2)IMPERATIF. Ayat ini bersifat memaksa, terdapat sanksi yang dapat dipaksakan bagi
perguruan tinggi yang tidak melaksanakan ketiga kewajiban tersebut.

“(3) Perguruan tinggi dapat menyelenggarakan program akademik, profesi, dan/atau vokasi.”
1) KEBOLEHAN. Perguruan tinggi diperbolehkan untuk menyelenggarakan pendidikan
program akademik, profesi, maupun vokasi. Hal ini merupakan kebolehan, perguruan tinggi
bebas untuk menyelenggarakan pendidikan program-program tersebut ataupun tidak.

2) FAKULTATIF. Tidak ada paksaan bagi perguruan tinggi untuk menyelenggarakan


pendidikan program-program yang tercantum dalam ayat ini. Sanksi terhadap ayat ini pun
tidak dapat dikenakan apabila ada yang melanggarnya.

“(4) Ketentuan mengenai perguruan tinggi sebagaimana dimaksud dalam ayat (1), ayat (2), dan
ayat (3) diatur lebih lanjut dengan Peraturan Pemerintah.”
1) PERINTAH. Penjelasan ayat-ayat sebelumnya dalam pasal ini akan diatur lebih lanjut
dalam Peraturan Pemerintah. Ada bentuk perintah agar ada Peraturan Pemerintah yang
mengatur lebih lanjut mengenai ketentuan dalam ayat-ayat sebelumnya.

2) FAKULTATIF. Ayat ini bersifat melengkapi, di mana ketentuan mengenai perguruan


tinggi yang dimaksud akan dijelaskan lebih lanjut dalam Peraturan Pemerintah.

Pasal 25:
“(1) Perguruan tinggi menetapkan persyaratan kelulusan untuk mendapatkan gelar akademik,
profesi, atau vokasi.”
1) PERINTAH. Ayat ini berisi perintah bagi perguruan tinggi untuk menetapkan persyaratan
kelulusan bagi mahasiswanya untuk mendapatkan gelar akademik.

2) IMPERATIF. Sifat ayat ini merupakan imperatif, karena penetapan persyaratan kelulusan
adalah suatu hal yang wajib untuk dilaksanakan oleh semua perguran tinggi.
“(2) Lulusan perguruan tinggi yang karya ilmiahnya digunakan untuk memperoleh gelar
akademik, profesi, atau vokasi terbukti merupakan jiplakan dicabut gelarnya.”
1) LARANGAN. Ayat ini berisi larangan, yaitu larangan bagi peserta didik perguruan tinggi
untuk menjiplak atau melakukan plagiarisme dalam membentuk karya ilmiahnya.

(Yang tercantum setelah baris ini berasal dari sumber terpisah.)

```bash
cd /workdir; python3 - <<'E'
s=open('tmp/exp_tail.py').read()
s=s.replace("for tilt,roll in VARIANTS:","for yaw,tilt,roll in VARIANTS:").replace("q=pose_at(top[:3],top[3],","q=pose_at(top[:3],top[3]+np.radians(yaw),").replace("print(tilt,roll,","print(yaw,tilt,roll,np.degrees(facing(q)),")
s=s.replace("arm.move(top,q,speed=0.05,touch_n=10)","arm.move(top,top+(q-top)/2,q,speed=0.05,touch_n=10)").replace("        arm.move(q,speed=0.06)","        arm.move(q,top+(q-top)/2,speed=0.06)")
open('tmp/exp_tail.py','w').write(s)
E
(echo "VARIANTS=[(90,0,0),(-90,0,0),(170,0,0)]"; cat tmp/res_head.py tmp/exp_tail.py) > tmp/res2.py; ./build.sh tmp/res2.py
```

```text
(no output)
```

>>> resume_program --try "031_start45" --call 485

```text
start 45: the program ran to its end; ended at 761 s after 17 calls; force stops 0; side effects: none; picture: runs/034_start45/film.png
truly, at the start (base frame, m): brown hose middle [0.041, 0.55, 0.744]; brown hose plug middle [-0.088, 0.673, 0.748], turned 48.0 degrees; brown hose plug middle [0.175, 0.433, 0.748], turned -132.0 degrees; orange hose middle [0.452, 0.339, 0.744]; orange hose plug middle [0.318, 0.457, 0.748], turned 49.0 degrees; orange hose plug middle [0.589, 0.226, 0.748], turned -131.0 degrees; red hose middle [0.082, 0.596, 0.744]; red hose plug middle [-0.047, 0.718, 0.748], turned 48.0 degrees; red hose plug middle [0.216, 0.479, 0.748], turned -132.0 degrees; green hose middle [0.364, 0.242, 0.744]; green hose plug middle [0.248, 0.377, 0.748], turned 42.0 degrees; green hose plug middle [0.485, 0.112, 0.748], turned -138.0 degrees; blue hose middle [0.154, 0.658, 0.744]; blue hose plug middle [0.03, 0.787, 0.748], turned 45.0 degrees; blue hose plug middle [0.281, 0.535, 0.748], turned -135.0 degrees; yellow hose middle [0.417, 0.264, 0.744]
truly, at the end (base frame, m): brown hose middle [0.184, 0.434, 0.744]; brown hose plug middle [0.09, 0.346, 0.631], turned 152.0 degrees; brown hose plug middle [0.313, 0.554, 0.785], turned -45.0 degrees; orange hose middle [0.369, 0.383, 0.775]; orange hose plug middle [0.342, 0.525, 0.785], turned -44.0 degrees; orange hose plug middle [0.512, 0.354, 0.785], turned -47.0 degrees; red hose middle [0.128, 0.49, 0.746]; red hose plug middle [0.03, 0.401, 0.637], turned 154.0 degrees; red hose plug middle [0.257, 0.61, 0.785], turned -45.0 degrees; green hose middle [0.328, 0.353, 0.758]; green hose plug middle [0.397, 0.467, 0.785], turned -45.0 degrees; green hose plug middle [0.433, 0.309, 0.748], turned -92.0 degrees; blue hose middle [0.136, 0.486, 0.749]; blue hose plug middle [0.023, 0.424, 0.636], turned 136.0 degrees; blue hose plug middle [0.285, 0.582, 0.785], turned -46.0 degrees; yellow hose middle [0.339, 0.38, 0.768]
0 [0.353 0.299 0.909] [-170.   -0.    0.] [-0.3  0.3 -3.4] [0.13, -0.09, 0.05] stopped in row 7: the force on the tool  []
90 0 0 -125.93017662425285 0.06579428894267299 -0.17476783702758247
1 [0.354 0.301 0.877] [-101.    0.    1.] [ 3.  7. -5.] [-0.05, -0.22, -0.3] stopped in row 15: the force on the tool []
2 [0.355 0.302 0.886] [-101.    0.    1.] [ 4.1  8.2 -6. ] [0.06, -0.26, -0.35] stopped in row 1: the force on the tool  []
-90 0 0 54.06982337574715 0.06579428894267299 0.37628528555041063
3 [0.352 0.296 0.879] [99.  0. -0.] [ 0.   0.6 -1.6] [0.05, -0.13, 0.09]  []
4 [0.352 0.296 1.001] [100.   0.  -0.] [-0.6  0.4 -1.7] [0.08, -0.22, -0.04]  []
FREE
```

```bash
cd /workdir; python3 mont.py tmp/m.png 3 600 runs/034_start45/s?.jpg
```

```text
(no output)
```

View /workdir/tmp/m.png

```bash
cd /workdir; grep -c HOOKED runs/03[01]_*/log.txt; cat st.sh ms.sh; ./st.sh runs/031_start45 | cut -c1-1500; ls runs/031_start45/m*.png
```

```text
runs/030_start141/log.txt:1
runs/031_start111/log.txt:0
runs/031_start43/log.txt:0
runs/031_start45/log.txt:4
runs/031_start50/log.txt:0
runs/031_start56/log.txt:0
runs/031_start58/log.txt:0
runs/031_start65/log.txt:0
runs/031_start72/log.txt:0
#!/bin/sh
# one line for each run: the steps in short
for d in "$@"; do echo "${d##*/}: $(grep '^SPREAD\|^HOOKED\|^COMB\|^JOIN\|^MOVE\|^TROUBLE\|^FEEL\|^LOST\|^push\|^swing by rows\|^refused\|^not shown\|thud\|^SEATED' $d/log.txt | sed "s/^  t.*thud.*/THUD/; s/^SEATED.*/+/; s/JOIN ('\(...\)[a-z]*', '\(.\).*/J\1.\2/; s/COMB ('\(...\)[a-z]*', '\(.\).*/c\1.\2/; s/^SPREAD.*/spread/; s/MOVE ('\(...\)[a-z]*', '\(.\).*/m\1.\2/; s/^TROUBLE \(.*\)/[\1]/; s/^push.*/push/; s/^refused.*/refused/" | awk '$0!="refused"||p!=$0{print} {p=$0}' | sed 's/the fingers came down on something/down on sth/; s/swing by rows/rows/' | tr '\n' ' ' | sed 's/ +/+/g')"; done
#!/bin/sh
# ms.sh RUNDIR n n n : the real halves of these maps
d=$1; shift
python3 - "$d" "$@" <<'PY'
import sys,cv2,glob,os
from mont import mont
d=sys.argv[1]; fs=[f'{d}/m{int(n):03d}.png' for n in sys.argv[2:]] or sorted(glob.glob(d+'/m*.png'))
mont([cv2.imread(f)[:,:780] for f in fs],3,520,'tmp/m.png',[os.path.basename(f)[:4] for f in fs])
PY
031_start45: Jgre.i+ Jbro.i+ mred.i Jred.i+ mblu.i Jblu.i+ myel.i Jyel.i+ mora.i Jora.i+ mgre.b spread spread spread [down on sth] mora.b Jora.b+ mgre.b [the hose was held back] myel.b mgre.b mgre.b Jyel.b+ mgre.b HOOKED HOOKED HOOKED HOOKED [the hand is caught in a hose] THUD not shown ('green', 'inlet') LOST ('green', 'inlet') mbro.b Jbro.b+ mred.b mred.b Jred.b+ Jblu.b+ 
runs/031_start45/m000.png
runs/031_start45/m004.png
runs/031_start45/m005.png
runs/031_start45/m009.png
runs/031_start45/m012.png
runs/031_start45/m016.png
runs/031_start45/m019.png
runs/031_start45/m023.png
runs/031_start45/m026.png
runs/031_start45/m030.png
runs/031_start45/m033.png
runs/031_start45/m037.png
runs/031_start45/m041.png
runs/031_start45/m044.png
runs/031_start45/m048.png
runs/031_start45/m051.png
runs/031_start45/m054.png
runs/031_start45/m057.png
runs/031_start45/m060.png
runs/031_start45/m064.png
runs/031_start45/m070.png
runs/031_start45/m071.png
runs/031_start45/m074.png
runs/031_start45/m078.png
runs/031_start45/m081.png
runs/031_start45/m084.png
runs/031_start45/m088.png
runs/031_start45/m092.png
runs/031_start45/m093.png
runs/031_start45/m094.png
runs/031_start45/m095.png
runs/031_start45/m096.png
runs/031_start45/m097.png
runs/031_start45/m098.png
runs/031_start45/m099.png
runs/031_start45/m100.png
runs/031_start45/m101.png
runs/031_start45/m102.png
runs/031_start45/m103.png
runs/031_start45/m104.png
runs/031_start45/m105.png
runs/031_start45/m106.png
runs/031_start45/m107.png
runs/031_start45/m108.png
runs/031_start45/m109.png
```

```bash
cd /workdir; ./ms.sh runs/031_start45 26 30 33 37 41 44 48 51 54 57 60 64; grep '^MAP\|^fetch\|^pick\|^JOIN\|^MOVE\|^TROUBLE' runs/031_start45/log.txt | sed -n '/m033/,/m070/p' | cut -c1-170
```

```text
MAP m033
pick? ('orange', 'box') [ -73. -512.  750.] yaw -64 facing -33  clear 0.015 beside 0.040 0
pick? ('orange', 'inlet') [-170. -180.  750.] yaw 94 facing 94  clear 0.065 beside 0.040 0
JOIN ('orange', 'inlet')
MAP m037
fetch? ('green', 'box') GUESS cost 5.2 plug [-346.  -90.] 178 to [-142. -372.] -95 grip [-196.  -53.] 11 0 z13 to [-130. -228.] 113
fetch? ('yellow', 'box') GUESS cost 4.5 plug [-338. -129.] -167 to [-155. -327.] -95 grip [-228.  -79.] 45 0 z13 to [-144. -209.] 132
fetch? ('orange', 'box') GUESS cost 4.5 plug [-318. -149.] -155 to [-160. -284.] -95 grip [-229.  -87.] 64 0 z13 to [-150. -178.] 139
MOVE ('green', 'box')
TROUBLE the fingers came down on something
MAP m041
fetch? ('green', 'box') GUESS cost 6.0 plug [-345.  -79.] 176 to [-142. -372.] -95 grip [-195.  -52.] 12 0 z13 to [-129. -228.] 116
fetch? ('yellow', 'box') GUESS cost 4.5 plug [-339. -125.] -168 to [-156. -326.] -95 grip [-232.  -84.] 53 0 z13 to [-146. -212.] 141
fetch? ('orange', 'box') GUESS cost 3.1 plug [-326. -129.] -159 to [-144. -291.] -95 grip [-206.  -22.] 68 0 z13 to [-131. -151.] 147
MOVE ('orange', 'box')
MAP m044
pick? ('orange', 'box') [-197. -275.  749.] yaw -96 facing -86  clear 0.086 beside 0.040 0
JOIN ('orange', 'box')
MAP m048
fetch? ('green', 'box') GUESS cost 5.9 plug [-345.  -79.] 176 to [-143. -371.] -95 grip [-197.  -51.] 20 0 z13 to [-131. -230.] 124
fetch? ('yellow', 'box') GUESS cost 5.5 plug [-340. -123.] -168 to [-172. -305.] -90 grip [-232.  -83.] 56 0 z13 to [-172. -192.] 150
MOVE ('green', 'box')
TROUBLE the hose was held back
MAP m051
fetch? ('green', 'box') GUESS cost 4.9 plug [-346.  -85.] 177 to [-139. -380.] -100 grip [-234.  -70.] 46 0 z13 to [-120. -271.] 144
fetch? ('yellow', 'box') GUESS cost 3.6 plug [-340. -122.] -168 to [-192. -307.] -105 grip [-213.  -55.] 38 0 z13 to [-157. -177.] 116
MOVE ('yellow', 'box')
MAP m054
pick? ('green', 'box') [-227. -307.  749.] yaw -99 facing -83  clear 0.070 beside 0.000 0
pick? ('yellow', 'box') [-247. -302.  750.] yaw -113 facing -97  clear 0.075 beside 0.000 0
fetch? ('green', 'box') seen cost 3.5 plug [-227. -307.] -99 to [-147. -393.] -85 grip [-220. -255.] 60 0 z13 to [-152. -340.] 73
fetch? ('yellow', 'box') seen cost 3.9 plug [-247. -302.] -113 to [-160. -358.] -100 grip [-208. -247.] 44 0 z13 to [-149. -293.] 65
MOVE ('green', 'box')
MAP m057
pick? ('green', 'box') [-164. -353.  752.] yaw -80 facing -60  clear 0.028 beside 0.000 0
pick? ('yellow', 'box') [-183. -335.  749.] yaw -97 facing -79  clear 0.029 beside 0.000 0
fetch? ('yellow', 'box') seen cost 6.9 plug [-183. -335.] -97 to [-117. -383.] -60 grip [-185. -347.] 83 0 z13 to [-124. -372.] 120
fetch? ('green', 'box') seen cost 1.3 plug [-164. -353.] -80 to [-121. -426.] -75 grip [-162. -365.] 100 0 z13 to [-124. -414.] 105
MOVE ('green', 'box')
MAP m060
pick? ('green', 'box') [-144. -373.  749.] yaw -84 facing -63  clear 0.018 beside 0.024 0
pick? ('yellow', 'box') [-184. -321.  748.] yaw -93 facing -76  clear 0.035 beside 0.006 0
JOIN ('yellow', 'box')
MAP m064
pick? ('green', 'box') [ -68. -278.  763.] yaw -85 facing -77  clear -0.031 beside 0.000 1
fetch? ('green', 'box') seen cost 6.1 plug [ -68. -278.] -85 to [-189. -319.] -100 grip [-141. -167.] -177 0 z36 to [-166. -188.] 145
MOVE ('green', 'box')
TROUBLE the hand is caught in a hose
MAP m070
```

2)IMPERATIF. Terdapat sanksi yang dapat dipaksakan, yaitu pencabutan gelar akademik
bagi pelanggar ketentuan ini.

“(3) Ketentuan mengenai persyaratan kelulusan dan pencabutan gelar akademik, profesi, atau
vokasi sebagaimana dimaksud dalam ayat (1) dan ayat (2) diatur lebih lanjut dengan Peraturan
Pemerintah.”
1) PERINTAH. Ayat ini merupakan perintah agar dibuatnya Peraturan Pemerintah yang
mengatur lebih lanjut mengenai ketentuan di ayat (1) dan ayat (2) dalam pasal ini.

2) FAKULTATIF. Ayat ini bersifat pelengkap, di mana ketentuan pada ayat 1 dan ayat 2
pasal ini akan diatur lebih lanjut dalam Peraturan Pemerintah.

Sama halnya dengan UU no.12 tahun 2012 tentang Pendidikan Tinggi di mana UU
menjadi dasar dalam pembentukan peraturan di bawahnya, UU no. 20 tahun 2003 tentang
Sistem Pendidikan Nasional ini pun menjadi acuan dalam pembentukan peraturan-peraturan
di bawah nya. PP no. 19 tahun 2005 tentang Standar Pendidikan Nasional dan PP no. 48
tahun 2008tentang Pendanaan Pendidikan mengacu pada UU no. 20 tahun 2003. Hal ini
dapat dibuktikan dalam bagian pembukaan kedua PP tersebut pada bagian mengingat bahwa
salah satu dasarnya adalah UU no. 20 tahun 2003 tentang Sistem Pendidikan Nasional ini.